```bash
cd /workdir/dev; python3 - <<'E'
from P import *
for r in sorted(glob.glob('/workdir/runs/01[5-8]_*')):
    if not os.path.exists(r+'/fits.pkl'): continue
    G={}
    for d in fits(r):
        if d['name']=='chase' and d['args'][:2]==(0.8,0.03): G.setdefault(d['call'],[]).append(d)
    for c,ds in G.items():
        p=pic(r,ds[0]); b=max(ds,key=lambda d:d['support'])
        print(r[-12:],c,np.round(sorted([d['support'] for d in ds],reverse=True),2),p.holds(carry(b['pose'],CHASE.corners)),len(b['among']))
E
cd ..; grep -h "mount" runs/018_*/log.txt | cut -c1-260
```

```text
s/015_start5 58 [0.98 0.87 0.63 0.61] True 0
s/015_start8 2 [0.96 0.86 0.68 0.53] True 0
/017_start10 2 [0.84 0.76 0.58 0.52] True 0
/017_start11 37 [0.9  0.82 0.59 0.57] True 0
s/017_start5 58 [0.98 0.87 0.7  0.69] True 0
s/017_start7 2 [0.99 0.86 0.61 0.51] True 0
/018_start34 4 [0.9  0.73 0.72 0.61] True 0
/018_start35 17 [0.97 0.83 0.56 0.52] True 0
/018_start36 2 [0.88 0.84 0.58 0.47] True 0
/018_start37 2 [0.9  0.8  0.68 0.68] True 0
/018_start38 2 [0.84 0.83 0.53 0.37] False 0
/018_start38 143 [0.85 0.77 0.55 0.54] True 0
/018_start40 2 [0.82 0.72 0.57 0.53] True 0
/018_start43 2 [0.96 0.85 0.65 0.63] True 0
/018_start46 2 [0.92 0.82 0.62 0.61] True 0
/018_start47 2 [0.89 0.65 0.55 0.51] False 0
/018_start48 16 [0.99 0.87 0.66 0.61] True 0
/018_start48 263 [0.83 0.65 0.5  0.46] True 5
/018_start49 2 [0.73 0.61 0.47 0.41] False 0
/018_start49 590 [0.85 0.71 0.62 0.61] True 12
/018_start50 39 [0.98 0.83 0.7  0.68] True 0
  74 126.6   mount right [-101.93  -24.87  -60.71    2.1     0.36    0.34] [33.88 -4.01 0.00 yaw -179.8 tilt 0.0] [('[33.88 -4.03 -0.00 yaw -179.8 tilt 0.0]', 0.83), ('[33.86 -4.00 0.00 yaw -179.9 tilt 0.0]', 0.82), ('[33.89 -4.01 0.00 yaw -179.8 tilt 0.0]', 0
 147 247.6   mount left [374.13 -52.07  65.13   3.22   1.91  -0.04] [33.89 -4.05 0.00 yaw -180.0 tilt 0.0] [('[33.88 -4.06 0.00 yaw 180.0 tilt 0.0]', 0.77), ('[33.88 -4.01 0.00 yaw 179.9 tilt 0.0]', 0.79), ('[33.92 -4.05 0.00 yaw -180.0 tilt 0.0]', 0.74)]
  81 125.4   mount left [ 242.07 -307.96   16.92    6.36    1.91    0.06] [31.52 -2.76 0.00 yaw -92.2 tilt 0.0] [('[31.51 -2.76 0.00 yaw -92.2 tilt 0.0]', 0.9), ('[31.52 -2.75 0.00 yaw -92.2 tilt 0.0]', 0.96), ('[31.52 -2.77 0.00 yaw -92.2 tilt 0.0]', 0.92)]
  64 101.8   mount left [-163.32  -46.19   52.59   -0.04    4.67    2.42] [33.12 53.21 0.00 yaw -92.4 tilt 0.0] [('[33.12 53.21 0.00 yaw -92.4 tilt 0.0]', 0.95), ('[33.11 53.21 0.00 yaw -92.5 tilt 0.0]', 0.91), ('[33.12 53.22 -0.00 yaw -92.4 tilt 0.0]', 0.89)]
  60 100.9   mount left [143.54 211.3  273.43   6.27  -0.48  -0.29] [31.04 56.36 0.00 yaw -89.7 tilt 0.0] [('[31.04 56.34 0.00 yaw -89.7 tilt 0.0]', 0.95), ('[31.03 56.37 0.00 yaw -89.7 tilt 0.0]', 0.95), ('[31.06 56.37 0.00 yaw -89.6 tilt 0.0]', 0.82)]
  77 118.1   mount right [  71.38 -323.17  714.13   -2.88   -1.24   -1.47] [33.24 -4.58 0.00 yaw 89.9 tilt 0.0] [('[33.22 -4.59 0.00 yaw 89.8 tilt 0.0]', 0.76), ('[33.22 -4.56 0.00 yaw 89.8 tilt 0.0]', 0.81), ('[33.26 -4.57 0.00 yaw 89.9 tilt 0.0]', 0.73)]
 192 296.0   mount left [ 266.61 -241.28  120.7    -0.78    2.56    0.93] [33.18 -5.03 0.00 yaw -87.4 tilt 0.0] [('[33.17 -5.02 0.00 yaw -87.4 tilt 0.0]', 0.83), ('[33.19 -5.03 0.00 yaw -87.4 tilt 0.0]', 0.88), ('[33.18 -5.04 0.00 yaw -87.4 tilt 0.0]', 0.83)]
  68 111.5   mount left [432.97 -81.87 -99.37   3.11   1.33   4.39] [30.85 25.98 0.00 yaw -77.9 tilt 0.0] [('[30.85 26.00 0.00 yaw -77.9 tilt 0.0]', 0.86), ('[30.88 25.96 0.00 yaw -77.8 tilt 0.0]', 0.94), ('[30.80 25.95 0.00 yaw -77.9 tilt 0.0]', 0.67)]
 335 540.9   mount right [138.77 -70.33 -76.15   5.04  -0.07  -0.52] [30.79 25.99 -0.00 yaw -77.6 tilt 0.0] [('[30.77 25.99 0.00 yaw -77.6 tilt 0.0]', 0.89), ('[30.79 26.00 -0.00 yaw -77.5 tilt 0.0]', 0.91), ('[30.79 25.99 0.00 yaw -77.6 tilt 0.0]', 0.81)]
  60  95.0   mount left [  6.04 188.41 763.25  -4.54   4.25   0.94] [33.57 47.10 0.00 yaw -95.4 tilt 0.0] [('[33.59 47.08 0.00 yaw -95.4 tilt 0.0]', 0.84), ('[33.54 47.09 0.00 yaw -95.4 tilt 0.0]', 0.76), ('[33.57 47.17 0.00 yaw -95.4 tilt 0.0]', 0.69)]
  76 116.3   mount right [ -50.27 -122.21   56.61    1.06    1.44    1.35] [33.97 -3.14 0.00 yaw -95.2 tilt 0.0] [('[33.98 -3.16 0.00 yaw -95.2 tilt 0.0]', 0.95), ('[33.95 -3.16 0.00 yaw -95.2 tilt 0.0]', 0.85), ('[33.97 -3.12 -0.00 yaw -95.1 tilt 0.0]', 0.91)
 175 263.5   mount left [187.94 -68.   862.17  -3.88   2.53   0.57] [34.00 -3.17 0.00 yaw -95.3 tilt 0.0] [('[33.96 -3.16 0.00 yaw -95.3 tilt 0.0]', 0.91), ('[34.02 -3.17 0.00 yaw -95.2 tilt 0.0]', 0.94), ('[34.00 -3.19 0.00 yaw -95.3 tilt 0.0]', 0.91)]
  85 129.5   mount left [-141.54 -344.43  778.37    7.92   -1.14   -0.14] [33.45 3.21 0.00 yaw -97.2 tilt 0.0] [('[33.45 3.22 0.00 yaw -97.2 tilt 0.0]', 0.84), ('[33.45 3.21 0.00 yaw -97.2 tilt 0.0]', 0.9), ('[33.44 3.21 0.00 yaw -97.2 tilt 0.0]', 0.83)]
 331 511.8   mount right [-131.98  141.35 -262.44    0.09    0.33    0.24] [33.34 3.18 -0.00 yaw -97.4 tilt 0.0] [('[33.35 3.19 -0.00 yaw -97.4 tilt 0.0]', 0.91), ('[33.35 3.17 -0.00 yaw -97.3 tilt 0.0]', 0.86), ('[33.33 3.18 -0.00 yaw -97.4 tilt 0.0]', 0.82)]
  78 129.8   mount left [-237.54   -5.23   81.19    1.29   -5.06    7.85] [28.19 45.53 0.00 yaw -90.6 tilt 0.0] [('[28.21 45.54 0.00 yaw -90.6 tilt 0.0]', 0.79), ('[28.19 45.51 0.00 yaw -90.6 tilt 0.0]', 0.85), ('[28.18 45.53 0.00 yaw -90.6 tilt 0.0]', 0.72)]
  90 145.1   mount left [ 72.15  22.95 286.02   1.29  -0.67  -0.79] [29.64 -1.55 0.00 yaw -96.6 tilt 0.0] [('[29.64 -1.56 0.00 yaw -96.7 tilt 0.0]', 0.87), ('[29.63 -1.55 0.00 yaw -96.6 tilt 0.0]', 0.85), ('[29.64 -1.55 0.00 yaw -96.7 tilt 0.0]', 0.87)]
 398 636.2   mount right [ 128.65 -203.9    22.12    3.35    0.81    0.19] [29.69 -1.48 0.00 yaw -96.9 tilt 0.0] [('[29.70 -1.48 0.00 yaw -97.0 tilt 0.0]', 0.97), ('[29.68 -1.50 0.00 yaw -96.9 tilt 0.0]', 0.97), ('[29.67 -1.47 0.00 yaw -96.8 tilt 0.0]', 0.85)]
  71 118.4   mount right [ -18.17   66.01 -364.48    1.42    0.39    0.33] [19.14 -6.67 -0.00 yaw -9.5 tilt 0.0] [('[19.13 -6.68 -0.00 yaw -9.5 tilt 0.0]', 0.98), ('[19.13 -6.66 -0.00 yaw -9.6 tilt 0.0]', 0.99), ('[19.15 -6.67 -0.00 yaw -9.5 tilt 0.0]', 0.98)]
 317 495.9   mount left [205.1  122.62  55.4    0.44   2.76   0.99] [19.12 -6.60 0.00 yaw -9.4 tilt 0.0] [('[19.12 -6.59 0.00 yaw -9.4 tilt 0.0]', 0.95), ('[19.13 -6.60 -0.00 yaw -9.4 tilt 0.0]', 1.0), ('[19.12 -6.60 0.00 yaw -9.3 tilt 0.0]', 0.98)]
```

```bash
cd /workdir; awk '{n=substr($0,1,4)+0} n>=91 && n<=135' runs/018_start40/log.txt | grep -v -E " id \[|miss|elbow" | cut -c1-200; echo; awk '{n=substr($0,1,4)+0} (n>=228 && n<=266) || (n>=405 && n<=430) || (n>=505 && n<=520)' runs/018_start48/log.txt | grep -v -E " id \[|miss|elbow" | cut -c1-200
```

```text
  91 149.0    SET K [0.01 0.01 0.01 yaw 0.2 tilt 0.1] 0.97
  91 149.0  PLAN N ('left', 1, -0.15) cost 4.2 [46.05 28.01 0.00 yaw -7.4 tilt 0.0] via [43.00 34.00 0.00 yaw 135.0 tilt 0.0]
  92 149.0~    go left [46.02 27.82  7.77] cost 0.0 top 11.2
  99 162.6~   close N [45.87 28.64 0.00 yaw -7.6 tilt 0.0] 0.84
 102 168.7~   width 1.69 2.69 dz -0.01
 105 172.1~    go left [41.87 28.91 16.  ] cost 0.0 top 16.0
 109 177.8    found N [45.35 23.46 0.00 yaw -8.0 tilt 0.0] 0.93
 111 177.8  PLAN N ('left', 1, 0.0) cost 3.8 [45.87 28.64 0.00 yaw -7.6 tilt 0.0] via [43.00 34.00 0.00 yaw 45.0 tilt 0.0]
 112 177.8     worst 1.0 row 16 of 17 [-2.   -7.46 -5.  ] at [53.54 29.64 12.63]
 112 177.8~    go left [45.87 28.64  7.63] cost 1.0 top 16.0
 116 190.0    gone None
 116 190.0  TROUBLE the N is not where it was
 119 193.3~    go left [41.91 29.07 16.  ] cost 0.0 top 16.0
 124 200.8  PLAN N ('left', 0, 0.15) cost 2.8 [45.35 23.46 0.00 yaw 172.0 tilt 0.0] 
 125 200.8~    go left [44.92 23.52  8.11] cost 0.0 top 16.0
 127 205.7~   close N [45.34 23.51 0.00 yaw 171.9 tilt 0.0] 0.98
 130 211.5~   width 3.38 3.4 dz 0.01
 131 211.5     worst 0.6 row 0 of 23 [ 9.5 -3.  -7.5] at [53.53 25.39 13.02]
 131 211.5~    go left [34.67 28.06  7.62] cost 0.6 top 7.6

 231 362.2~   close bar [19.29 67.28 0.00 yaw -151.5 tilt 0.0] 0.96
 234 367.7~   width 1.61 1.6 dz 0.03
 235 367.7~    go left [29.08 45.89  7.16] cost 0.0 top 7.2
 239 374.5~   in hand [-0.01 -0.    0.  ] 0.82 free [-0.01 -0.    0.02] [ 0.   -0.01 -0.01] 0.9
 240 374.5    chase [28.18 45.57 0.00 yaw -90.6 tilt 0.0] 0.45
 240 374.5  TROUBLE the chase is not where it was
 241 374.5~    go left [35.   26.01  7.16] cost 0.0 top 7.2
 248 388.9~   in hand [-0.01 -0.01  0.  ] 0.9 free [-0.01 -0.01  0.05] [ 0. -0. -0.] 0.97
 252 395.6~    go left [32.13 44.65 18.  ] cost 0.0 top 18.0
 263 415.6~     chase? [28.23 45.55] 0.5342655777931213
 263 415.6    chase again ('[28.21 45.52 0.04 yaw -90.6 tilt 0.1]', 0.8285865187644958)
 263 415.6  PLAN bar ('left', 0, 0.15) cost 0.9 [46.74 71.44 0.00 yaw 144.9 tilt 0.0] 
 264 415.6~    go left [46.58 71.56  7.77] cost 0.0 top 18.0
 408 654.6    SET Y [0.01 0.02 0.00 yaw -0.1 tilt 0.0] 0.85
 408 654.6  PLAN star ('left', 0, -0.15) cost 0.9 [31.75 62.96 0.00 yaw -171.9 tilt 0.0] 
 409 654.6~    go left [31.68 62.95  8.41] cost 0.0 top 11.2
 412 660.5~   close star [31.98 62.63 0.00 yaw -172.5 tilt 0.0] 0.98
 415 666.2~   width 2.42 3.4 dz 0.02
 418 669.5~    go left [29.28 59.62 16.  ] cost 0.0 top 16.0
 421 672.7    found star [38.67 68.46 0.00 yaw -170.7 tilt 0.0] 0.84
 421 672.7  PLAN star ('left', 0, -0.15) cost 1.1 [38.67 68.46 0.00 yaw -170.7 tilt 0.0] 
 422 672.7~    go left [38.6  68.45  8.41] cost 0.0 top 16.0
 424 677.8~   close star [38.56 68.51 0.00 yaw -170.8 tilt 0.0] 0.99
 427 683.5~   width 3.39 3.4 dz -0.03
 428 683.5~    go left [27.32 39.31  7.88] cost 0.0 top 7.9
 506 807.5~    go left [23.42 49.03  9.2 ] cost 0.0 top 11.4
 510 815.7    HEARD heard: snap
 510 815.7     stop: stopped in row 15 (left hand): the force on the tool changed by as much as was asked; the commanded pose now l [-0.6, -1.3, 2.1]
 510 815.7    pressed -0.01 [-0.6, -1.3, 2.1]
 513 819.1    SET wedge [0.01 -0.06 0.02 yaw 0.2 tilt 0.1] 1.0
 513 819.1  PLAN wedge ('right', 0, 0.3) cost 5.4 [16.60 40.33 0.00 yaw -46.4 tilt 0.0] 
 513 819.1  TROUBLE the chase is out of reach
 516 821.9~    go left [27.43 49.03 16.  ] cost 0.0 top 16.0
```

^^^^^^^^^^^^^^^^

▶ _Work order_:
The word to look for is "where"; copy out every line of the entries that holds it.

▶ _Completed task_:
 116 190.0  TROUBLE the N is not where it was
 240 374.5  TROUBLE the chase is not where it was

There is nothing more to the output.